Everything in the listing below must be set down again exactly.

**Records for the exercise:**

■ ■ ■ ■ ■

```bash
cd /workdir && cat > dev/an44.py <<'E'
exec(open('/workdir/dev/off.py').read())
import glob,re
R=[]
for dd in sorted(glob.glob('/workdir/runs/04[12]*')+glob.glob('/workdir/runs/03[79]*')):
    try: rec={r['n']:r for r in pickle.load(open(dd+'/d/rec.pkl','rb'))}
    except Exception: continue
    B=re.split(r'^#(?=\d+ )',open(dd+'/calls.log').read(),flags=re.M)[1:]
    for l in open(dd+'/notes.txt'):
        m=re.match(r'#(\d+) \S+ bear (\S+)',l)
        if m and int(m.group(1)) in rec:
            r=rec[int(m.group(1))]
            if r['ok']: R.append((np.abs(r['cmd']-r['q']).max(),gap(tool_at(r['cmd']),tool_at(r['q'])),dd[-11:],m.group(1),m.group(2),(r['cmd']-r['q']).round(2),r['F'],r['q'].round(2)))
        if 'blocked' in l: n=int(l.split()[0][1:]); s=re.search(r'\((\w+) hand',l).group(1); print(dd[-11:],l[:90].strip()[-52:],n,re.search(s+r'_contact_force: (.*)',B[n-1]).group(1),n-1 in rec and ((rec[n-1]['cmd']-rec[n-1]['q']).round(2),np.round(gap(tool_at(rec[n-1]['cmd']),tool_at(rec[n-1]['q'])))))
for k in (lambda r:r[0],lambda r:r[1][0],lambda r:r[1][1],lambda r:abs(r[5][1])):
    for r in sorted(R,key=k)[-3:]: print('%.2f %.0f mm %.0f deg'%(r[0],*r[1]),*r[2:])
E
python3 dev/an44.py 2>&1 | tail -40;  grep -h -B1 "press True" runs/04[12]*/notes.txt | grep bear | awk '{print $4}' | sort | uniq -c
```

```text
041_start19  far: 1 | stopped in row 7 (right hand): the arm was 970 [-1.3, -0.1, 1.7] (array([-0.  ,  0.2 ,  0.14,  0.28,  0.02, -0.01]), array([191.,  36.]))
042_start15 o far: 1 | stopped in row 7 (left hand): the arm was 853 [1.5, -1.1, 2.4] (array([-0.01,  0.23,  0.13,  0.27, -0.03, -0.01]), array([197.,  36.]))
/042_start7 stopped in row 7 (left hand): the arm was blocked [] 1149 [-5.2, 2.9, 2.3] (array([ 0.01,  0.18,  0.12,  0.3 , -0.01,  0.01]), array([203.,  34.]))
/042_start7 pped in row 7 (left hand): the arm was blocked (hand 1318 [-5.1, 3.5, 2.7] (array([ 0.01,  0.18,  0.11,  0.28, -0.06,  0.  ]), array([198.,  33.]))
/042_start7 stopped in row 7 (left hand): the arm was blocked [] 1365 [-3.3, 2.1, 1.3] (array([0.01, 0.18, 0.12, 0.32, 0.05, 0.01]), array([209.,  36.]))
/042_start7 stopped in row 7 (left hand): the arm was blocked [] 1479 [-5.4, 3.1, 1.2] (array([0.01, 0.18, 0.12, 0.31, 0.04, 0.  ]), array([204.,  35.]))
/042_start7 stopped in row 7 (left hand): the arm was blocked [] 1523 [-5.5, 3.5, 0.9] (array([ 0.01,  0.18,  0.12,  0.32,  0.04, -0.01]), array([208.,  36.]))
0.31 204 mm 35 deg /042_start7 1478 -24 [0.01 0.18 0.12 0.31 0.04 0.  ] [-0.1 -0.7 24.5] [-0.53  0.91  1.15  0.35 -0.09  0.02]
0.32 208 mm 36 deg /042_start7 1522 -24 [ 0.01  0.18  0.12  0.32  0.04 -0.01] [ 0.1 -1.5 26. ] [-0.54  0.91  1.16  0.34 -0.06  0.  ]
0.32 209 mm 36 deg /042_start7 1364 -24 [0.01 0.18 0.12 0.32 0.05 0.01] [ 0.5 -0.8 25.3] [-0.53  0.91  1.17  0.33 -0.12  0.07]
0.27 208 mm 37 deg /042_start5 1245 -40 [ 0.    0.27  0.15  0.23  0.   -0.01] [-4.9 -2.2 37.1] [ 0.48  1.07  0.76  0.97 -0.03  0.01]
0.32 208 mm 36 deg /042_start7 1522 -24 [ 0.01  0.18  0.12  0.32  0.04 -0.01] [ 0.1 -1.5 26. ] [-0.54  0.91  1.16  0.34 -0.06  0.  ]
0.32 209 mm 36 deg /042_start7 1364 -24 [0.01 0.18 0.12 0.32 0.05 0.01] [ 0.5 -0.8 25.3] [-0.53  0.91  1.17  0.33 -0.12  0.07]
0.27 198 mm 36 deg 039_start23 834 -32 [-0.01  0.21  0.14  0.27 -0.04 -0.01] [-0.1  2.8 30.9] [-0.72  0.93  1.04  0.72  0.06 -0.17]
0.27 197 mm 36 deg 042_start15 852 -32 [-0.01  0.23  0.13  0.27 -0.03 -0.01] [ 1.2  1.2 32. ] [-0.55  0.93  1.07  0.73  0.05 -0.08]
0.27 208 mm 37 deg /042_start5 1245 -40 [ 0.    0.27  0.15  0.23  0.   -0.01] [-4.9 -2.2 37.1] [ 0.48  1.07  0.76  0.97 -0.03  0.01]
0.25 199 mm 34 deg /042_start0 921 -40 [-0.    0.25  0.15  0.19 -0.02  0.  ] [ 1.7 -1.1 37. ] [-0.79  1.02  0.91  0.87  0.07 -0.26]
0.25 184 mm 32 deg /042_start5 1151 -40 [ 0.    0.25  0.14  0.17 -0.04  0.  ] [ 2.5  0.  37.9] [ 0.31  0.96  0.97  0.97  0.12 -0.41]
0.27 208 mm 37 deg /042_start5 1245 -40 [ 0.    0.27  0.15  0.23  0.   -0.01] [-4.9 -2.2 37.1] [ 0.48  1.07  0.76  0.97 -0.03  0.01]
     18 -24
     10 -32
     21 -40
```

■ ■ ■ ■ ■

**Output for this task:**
```bash
cd /workdir && cat > dev/an44.py <<'E'
exec(open('/workdir/dev/off.py').read())
import glob,re
R=[]
for dd in sorted(glob.glob('/workdir/runs/04[12]*')+glob.glob('/workdir/runs/03[79]*')):
    try: rec={r['n']:r for r in pickle.load(open(dd+'/d/rec.pkl','rb'))}
    except Exception: continue
    B=re.split(r'^#(?=\d+ )',open(dd+'/calls.log').read(),flags=re.M)[1:]
    for l in open(dd+'/notes.txt'):
        m=re.match(r'#(\d+) \S+ bear (\S+)',l)
        if m and int(m.group(1)) in rec:
            r=rec[int(m.group(1))]
            if r['ok']: R.append((np.abs(r['cmd']-r['q']).max(),gap(tool_at(r['cmd']),tool_at(r['q'])),dd[-11:],m.group(1),m.group(2),(r['cmd']-r['q']).round(2),r['F'],r['q'].round(2)))
        if 'blocked' in l: n=int(l.split()[0][1:]); s=re.search(r'\((\w+) hand',l).group(1); print(dd[-11:],l[:90].strip()[-52:],n,re.search(s+r'_contact_force: (.*)',B[n-1]).group(1),n-1 in rec and ((rec[n-1]['cmd']-rec[n-1]['q']).round(2),np.round(gap(tool_at(rec[n-1]['cmd']),tool_at(rec[n-1]['q'])))))
for k in (lambda r:r[0],lambda r:r[1][0],lambda r:r[1][1],lambda r:abs(r[5][1])):
    for r in sorted(R,key=k)[-3:]: print('%.2f %.0f mm %.0f deg'%(r[0],*r[1]),*r[2:])
E
python3 dev/an44.py 2>&1 | tail -40;  grep -h -B1 "press True" runs/04[12]*/notes.txt | grep bear | awk '{print $4}' | sort | uniq -c
```

```text
041_start19  far: 1 | stopped in row 7 (right hand): the arm was 970 [-1.3, -0.1, 1.7] (array([-0.  ,  0.2 ,  0.14,  0.28,  0.02, -0.01]), array([191.,  36.]))
042_start15 o far: 1 | stopped in row 7 (left hand): the arm was 853 [1.5, -1.1, 2.4] (array([-0.01,  0.23,  0.13,  0.27, -0.03, -0.01]), array([197.,  36.]))
/042_start7 stopped in row 7 (left hand): the arm was blocked [] 1149 [-5.2, 2.9, 2.3] (array([ 0.01,  0.18,  0.12,  0.3 , -0.01,  0.01]), array([203.,  34.]))
/042_start7 pped in row 7 (left hand): the arm was blocked (hand 1318 [-5.1, 3.5, 2.7] (array([ 0.01,  0.18,  0.11,  0.28, -0.06,  0.  ]), array([198.,  33.]))
/042_start7 stopped in row 7 (left hand): the arm was blocked [] 1365 [-3.3, 2.1, 1.3] (array([0.01, 0.18, 0.12, 0.32, 0.05, 0.01]), array([209.,  36.]))
/042_start7 stopped in row 7 (left hand): the arm was blocked [] 1479 [-5.4, 3.1, 1.2] (array([0.01, 0.18, 0.12, 0.31, 0.04, 0.  ]), array([204.,  35.]))
/042_start7 stopped in row 7 (left hand): the arm was blocked [] 1523 [-5.5, 3.5, 0.9] (array([ 0.01,  0.18,  0.12,  0.32,  0.04, -0.01]), array([208.,  36.]))
0.31 204 mm 35 deg /042_start7 1478 -24 [0.01 0.18 0.12 0.31 0.04 0.  ] [-0.1 -0.7 24.5] [-0.53  0.91  1.15  0.35 -0.09  0.02]
0.32 208 mm 36 deg /042_start7 1522 -24 [ 0.01  0.18  0.12  0.32  0.04 -0.01] [ 0.1 -1.5 26. ] [-0.54  0.91  1.16  0.34 -0.06  0.  ]
0.32 209 mm 36 deg /042_start7 1364 -24 [0.01 0.18 0.12 0.32 0.05 0.01] [ 0.5 -0.8 25.3] [-0.53  0.91  1.17  0.33 -0.12  0.07]
0.27 208 mm 37 deg /042_start5 1245 -40 [ 0.    0.27  0.15  0.23  0.   -0.01] [-4.9 -2.2 37.1] [ 0.48  1.07  0.76  0.97 -0.03  0.01]
0.32 208 mm 36 deg /042_start7 1522 -24 [ 0.01  0.18  0.12  0.32  0.04 -0.01] [ 0.1 -1.5 26. ] [-0.54  0.91  1.16  0.34 -0.06  0.  ]
0.32 209 mm 36 deg /042_start7 1364 -24 [0.01 0.18 0.12 0.32 0.05 0.01] [ 0.5 -0.8 25.3] [-0.53  0.91  1.17  0.33 -0.12  0.07]
0.27 198 mm 36 deg 039_start23 834 -32 [-0.01  0.21  0.14  0.27 -0.04 -0.01] [-0.1  2.8 30.9] [-0.72  0.93  1.04  0.72  0.06 -0.17]
0.27 197 mm 36 deg 042_start15 852 -32 [-0.01  0.23  0.13  0.27 -0.03 -0.01] [ 1.2  1.2 32. ] [-0.55  0.93  1.07  0.73  0.05 -0.08]
0.27 208 mm 37 deg /042_start5 1245 -40 [ 0.    0.27  0.15  0.23  0.   -0.01] [-4.9 -2.2 37.1] [ 0.48  1.07  0.76  0.97 -0.03  0.01]
0.25 199 mm 34 deg /042_start0 921 -40 [-0.    0.25  0.15  0.19 -0.02  0.  ] [ 1.7 -1.1 37. ] [-0.79  1.02  0.91  0.87  0.07 -0.26]
0.25 184 mm 32 deg /042_start5 1151 -40 [ 0.    0.25  0.14  0.17 -0.04  0.  ] [ 2.5  0.  37.9] [ 0.31  0.96  0.97  0.97  0.12 -0.41]
0.27 208 mm 37 deg /042_start5 1245 -40 [ 0.    0.27  0.15  0.23  0.   -0.01] [-4.9 -2.2 37.1] [ 0.48  1.07  0.76  0.97 -0.03  0.01]
     18 -24
     10 -32
     21 -40
```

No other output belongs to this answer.